In 2006, during the Bush administration, the U.S. government intended to install a fence along the Mexican-U.S. border. The controversial proposal involved the creation of many individual fences. Nearly 600 miles (966 km) of fencing was constructed, each of which consisted of steel and concrete.  Between these fences are infrared cameras and sensors, National Guard soldiers and SWAT teams on alert, which produces the term “virtual fence”.”  Construction of the fence began in 2006, with each kilometre costing the U.S. government approximately $2.8 million.  In 2010, the initiative was abandoned for cost reasons, having travelled 640 miles (1,030 km) either from barriers, new barriers or rebuilt over old, poor-quality fences.

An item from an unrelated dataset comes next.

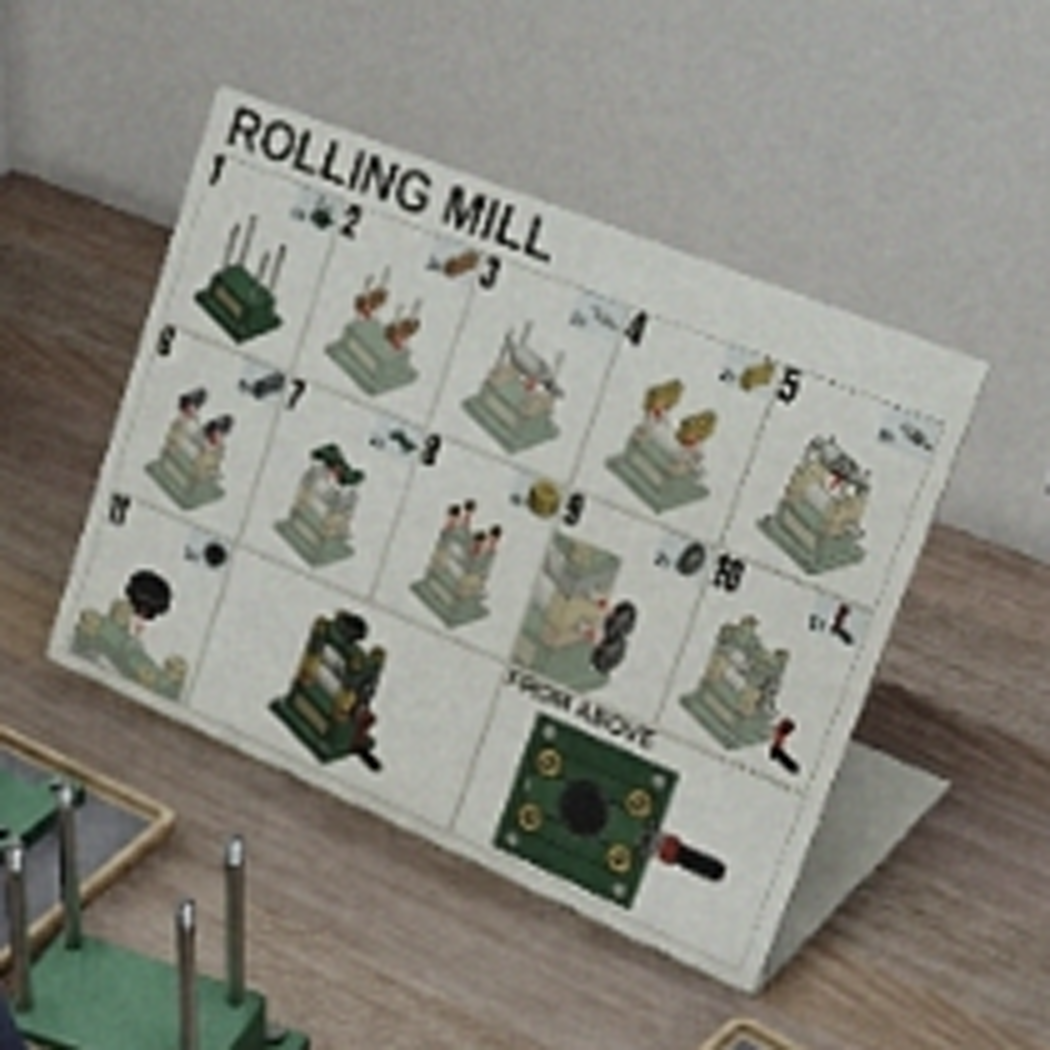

The SBI-Net systems built by Boeing for the use of radars, watchtowers and sensors (without barriers or physical barriers) were scrapped because they were over budget, full of failures and well below schedule.  Now, there are other communities that are about 150-60 miles from the border, who see the same thing as Border Patrol dropping off individuals in places like San Antonio, Texas. The city of San Antonio is now facing a situation where they put money in their pocket to tackle some of these problems where they drop people into the thousands of them at bus stops, and someone has to come and manage them.
And I think that if we just sit down and talk to each other and understand what the fundamental contours of this agreement will be, I am convinced that we can achieve that. Criticism of Operation Streamline indicates that the program makes extensive use of Federal Court of Justice resources and implementation resources.  In addition, the continuation of all illegal border crossings has focused on the continuation of serious offences.  They argue that the cost of the program is too high for the effectiveness of the work it does.  In response to the assertion that Operation Streamline is an effective deterrent, critics of the program argue that incentives to cross the border to work or be with family are much stronger.  Such figures would have significantly limited the number of asylum seekers who have daily access to U.S. ports of entry, which are already under extreme pressure due to resource scarcity, security crises and the “metering” system put in place by U.S. border guards.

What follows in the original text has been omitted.